Saturday, October 6, 2012

Todos Santos, The Town of all Saints

Todos Santos, The Town of All Saints

I’ve only been to Mexico once. By all means, my knowledge about the country of Mexico is quite limited. But my Spanish is improving. Not long ago, I started taking lessons in a small town near Brussels, Belgium, where I presently live. Learning a new language that resembles French is definitely enjoyable.

When my California friend, Jack, invited me to spend a week in a small Mexican town call Todos Santos, I diligently followed. At the time, Belgium was experiencing constant rainfalls. The prospect of sun felt a deliverance.  

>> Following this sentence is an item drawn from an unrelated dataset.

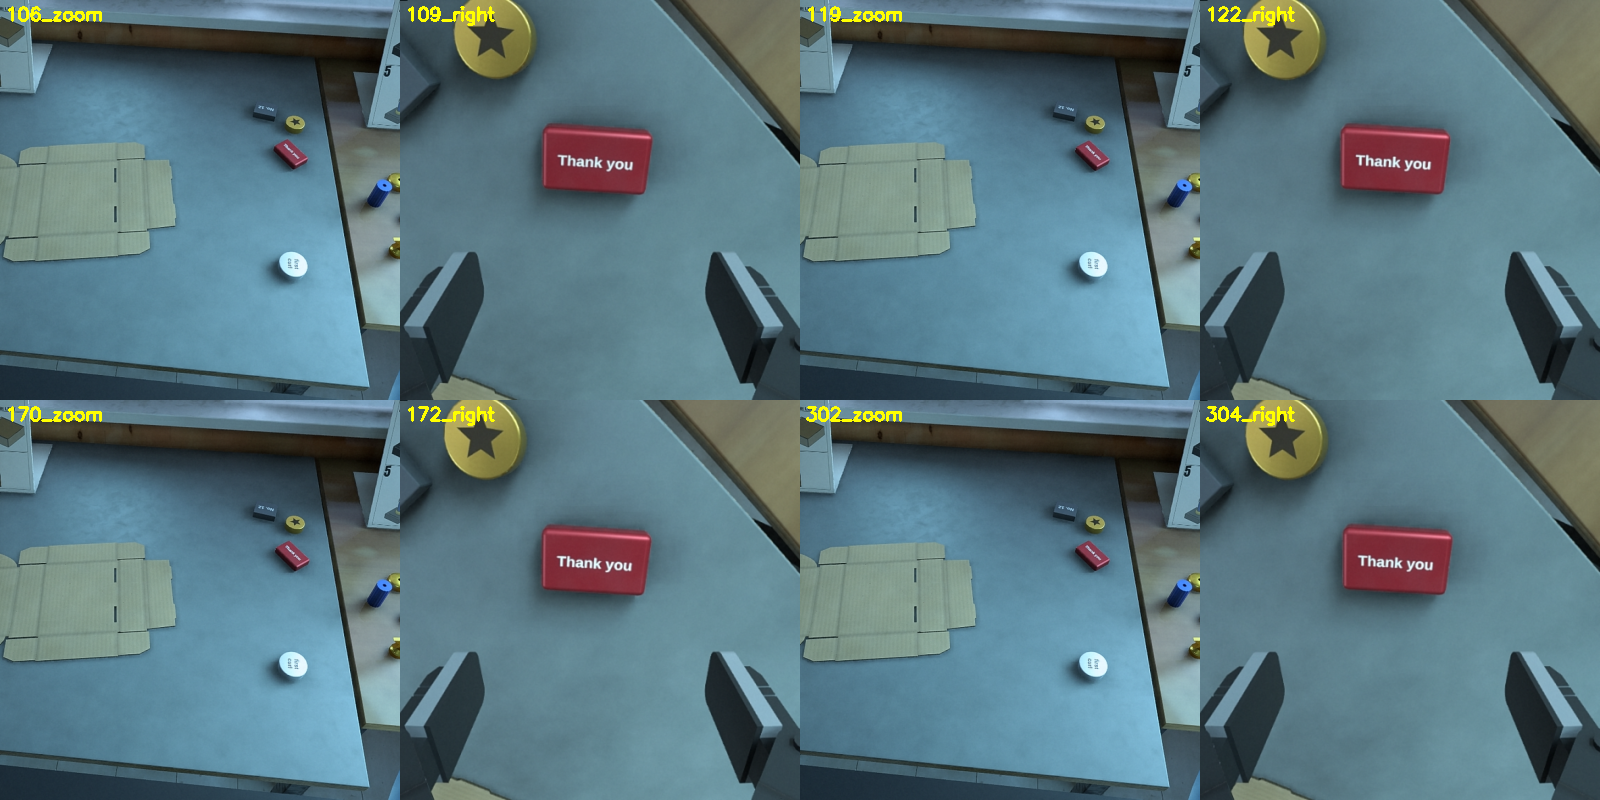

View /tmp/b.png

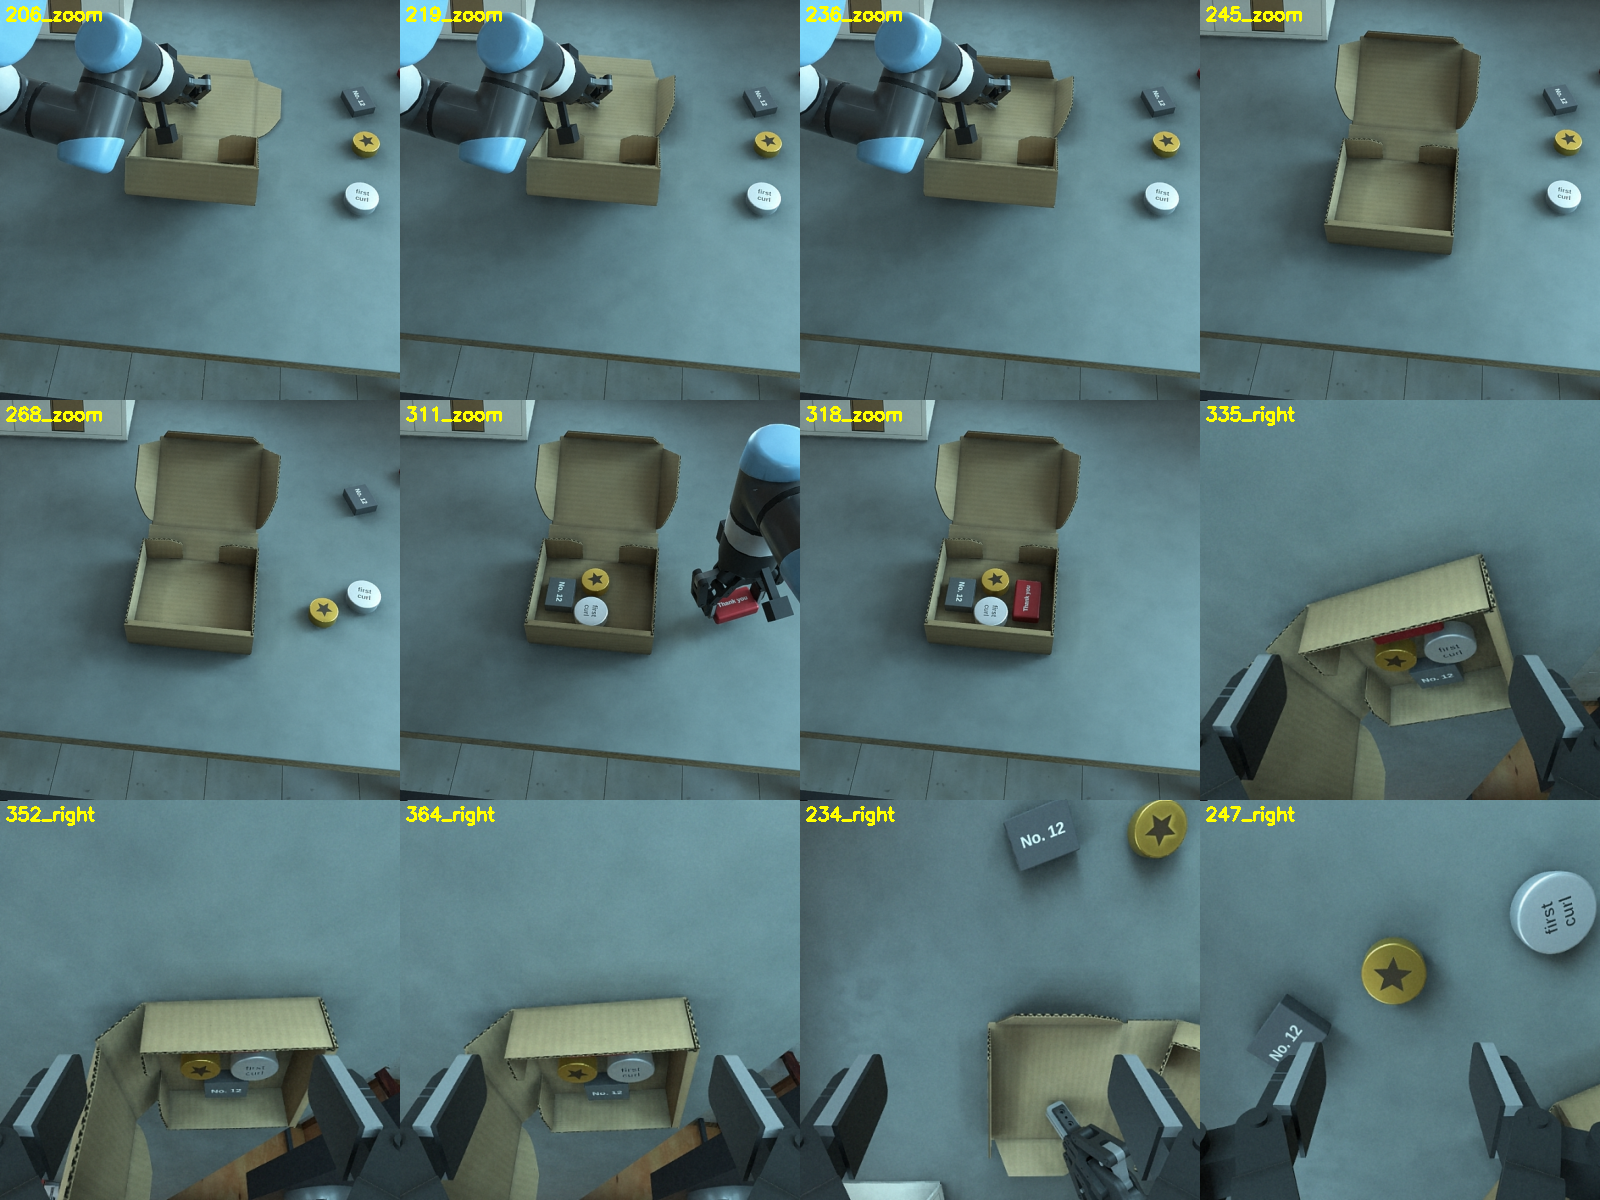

Before my departure I looked at the website of a resort adjacent the Pacific Ocean, reading of birds, a large swimming pool containing salted water, a virginal beach and organic food. The website also disclosed pictures. I discovered a Mexican eco-friendly resort standing proudly amongst palm trees of all kinds. It all sounded perfect and idyllic.

I didn’t further investigate on what else I would see and discover in Baja California, leaving my upcoming adventure to serendipity. Anyway, the sun would be shinning. What else would I need? I knew the weather would be warm, while the nearby ocean’s wind perhaps refreshing. I knew the benefit of sunblock. The Aloe Vera gel used for sunburns. When it came to clothing I was also prepared. A bathing suit was a must but also shorts, sandals and roomy cotton tops that allowed breathing. I totally underestimated Mexican mosquitoes though. And little did I know about other creatures living in that part of the world.

One summer morning, I left rainy Belgium and headed towards Northern California. While reuniting with the Bay Area and spending time with friends, my jetlag went smoothly away.  A week later, I was back at San Francisco Airport. This time, Jack and I took a short flight to Los Cabos located in Mexico. At the old fashion airport, we rented a car. The small town of Todos Santos was a little less than two hours away. If all goes well on the highway.

Passing through the town of San Jose, we spotted a grocery store call Mega. Jack went in, while I stayed by our rental car. I wanted to make sure all our belongings remained in our white Volkswagen. Presently in Belgium, intelligent humans would never leave belongings inside a car for all eyes to descry, while fraudulent temptations are on the rise.
In the giant parking lot, Jack said:

“I know we need help with directions, but don’t talk to anyone while I’m gone.”

“Ok,” I said wondering about our safety in a country I knew so little.

At the time I wasn’t well aware of Mexico City’s agitations, only guessing. While living in Belgium, I mostly hear of tensions unfolding in Greece, Spain, Egypt and other troubled countries. Mexico seemed behind in the European news’ priority list.

With the help of my companion, I quickly grasped the tensions unrolling in the Mexican capital. Hopefully Mexico City was far enough from us. So I wouldn’t worry.

Waiting outside, the mid-afternoon sun felt amazingly hot. The stuffy atmosphere transpired with highly charged humidity. I had left foggy San Francisco in a pair of Jeans and a long sleeves cotton top that started to feel very sticky. I went back inside the car and waited. Jack finally walked back from the giant store with a bag full of groceries.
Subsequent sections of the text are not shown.